Spot’s depth cameras provide localized navigation and object avoidance information
Local AI vision system handles avoiding those pesky moving objects

There are multiple things going here, all of which are pretty big computational tasks. Firstly, there is no cloud-based voice control, ala Google voice or Alexa. The robot works on the premise of full autonomy, which means no internet connectivity for any aspect.

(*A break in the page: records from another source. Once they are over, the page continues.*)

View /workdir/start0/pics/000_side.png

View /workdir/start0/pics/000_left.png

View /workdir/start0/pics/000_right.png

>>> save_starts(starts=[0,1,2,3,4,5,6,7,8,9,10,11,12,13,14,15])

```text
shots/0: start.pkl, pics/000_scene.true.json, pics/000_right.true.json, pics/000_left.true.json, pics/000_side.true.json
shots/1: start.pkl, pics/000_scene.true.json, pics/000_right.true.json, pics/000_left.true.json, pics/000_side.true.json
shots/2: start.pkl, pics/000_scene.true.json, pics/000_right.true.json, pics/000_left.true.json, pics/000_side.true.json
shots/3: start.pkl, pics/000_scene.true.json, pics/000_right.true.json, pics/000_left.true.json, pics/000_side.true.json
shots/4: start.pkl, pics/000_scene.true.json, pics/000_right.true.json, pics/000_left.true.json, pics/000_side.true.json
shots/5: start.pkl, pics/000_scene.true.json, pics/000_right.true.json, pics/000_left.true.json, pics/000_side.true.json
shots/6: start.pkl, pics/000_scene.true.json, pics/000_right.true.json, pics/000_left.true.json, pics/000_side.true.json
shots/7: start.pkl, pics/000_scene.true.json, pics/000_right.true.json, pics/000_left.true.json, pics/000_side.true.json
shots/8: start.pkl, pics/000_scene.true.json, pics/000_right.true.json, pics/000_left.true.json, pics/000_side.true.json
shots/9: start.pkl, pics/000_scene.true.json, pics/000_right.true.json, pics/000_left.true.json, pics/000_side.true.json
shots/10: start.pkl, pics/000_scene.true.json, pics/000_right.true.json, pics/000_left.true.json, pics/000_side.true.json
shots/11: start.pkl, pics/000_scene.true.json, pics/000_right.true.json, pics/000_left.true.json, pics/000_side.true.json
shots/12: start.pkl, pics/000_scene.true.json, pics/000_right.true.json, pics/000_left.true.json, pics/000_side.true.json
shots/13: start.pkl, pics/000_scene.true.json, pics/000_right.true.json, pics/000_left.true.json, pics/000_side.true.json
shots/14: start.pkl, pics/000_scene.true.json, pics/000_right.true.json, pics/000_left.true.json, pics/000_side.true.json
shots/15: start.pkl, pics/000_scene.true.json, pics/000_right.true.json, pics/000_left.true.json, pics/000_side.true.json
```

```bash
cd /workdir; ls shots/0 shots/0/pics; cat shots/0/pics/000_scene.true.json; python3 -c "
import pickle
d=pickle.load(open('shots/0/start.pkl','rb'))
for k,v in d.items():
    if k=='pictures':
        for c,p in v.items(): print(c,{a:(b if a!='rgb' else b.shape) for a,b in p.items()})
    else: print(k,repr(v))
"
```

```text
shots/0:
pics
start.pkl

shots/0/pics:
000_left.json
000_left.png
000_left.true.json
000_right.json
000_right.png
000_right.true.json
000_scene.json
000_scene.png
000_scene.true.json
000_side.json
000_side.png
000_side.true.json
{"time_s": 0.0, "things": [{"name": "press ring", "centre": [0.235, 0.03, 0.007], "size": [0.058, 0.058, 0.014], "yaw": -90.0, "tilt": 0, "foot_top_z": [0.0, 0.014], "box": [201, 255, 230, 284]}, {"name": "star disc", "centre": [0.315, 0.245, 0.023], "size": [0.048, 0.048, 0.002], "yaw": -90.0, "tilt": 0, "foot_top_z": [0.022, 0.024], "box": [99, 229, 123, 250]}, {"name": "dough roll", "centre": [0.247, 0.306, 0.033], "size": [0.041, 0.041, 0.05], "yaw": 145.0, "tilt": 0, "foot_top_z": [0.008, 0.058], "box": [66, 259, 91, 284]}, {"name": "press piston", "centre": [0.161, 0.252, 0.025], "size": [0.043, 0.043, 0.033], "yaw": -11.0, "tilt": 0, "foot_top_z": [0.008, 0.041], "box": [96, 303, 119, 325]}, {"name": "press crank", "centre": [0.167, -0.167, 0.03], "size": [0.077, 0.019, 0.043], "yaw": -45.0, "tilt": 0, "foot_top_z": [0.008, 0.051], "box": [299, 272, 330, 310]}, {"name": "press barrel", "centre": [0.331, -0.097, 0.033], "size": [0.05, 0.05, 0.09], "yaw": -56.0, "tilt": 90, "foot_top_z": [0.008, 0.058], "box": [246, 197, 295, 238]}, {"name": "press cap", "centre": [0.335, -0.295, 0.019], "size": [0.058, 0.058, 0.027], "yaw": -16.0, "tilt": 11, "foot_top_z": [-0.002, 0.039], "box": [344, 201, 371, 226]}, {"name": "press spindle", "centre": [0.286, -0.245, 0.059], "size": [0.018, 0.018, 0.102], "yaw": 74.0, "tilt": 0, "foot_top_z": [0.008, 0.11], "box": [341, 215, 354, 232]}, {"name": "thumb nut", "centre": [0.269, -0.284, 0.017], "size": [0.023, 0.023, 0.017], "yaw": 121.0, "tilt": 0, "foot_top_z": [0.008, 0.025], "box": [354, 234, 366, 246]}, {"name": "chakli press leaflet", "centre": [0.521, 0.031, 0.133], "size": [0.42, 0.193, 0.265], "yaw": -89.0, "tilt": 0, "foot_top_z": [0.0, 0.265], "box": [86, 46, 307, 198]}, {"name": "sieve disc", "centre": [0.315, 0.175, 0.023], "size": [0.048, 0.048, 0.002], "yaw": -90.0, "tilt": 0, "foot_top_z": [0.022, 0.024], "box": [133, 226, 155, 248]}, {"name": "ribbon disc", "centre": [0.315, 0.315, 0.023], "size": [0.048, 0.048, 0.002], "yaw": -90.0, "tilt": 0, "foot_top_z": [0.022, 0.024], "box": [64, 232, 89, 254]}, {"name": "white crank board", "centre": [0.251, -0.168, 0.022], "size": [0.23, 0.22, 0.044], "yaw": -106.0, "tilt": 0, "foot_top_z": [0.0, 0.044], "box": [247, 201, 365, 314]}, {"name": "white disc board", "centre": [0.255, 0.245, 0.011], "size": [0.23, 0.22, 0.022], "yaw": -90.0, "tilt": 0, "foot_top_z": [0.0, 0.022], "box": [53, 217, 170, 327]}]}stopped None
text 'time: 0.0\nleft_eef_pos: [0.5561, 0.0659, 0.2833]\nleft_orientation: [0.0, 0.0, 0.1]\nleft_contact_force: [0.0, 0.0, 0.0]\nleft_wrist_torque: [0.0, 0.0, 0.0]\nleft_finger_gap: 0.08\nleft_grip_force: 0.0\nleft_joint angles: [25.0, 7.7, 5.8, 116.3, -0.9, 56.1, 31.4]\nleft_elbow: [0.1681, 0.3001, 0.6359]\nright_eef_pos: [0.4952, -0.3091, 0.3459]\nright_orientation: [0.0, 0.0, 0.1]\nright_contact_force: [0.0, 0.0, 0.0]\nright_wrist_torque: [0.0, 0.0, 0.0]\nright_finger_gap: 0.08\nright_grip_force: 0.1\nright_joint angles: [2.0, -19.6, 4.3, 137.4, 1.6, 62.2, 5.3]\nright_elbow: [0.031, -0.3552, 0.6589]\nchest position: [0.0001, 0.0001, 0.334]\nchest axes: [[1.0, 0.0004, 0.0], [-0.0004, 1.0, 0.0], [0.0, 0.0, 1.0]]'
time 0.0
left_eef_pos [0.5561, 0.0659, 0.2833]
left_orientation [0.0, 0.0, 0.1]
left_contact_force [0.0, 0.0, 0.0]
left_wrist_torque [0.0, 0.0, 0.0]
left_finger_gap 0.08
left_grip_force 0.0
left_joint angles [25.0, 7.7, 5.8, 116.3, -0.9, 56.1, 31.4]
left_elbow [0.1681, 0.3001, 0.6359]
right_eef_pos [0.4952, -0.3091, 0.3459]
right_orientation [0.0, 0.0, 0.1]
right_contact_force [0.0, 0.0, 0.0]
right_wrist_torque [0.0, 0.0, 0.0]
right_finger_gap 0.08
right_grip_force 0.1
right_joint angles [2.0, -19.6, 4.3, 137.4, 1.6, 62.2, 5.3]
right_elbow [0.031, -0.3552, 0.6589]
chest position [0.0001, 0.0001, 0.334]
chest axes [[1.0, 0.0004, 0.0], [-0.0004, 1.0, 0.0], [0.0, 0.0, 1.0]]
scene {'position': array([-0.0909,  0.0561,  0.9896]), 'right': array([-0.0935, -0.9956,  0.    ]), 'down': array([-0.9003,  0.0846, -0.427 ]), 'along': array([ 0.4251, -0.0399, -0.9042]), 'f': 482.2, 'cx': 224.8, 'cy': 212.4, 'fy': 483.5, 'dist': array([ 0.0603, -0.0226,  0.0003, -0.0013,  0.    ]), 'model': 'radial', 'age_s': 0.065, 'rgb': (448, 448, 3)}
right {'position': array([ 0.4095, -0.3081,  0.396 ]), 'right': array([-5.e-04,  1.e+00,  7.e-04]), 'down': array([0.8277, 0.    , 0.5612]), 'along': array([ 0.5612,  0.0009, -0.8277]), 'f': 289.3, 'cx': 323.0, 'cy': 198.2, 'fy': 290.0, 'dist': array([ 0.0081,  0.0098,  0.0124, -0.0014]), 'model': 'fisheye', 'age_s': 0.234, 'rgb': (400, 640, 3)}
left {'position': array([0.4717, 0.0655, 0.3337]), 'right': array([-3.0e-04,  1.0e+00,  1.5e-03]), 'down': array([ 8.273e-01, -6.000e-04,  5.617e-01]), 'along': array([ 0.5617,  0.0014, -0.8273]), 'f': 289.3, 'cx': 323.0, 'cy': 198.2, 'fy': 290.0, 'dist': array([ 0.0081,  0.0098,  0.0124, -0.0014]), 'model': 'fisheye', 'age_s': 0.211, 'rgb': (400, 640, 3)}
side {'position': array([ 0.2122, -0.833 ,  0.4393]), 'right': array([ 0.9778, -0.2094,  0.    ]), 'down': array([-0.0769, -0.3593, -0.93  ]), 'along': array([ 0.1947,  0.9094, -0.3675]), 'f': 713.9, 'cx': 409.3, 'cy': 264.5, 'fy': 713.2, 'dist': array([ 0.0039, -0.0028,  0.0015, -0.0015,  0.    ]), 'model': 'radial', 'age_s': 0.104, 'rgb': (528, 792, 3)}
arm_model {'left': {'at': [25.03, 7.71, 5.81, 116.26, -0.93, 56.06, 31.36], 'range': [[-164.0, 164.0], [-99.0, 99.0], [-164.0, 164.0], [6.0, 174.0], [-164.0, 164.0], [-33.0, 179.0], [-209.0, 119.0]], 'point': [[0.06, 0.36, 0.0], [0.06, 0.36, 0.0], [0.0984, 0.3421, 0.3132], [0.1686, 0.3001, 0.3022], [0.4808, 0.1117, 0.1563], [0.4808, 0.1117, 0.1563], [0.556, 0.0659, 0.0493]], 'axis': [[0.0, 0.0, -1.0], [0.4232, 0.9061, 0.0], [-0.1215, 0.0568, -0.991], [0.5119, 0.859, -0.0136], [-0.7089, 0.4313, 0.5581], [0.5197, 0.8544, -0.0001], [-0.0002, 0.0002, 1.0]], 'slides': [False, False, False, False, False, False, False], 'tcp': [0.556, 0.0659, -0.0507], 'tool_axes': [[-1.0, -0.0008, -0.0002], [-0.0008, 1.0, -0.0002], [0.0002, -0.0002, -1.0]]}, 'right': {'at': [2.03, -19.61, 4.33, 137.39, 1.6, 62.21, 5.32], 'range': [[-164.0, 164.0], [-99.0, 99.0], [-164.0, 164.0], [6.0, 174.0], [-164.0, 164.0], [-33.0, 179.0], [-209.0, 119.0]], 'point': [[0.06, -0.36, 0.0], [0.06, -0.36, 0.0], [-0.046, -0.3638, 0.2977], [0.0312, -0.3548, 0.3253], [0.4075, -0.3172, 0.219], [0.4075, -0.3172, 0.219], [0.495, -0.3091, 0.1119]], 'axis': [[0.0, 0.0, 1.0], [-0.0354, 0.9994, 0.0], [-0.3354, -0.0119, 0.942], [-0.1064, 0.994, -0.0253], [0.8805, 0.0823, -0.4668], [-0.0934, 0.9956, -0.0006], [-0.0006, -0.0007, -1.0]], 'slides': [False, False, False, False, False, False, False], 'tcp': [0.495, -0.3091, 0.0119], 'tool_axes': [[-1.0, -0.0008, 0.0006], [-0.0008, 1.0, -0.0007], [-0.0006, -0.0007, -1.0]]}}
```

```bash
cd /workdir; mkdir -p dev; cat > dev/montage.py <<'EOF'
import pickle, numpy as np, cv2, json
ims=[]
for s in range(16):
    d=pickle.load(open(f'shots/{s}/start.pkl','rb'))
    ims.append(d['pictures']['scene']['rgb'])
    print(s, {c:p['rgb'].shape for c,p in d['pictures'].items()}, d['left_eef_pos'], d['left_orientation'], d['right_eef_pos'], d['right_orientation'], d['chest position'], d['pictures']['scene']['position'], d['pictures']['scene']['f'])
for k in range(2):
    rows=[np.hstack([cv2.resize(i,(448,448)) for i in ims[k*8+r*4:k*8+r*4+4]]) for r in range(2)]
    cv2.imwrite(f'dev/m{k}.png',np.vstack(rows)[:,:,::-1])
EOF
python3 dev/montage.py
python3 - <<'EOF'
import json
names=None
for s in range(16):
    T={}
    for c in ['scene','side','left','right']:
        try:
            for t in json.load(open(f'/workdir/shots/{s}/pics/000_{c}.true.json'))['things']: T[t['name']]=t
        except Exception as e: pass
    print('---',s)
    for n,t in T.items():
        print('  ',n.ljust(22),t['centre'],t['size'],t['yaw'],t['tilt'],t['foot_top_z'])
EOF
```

All voice recognition, voice-to-text, and speech synthesis are performed locally using the NVIDIA Riva GPU-based AI speech SDK, running on the local NVIDIA Jetson AGX Orin carried on Spot’s back. A front-facing webcam supplies the audio feed for this. The voice recognition application listens for the wake phrase, then turns the snack order into text, for later replay when it gets to the destination. Navigation is taken care of with a Microstrain RTK GNSS module, which has all the needed robustness, such as dual antennas, and inertial fallback for those regions with a spotty signal. Navigation is no use out in the real world on its own, which is where Spot’s depth sensor cameras come in. These enable local obstacle avoidance, as per the usual spot behavior we’ve all seen before. But what about crossing the road without getting tens of thousands of dollars of someone else’s hardware crushed by a passing truck? Spot’s onboard streaming cameras are fed into the NVIDIA dash cam net AI platform which enables real-time recognition of moving obstacles such as cars, humans and anything else that might be wandering around and get in the way. All in all a cool project showing the future potential of AI in robotics for important tasks, like fetching me a beer when I most need it, even if it comes from the local corner shop.

We love robots around here. Robots can mow your lawn, navigate inside your house with a little help from invisible QR Codes, even help out with growing your food. The robot-assisted future long promised, may now be looking more like the present.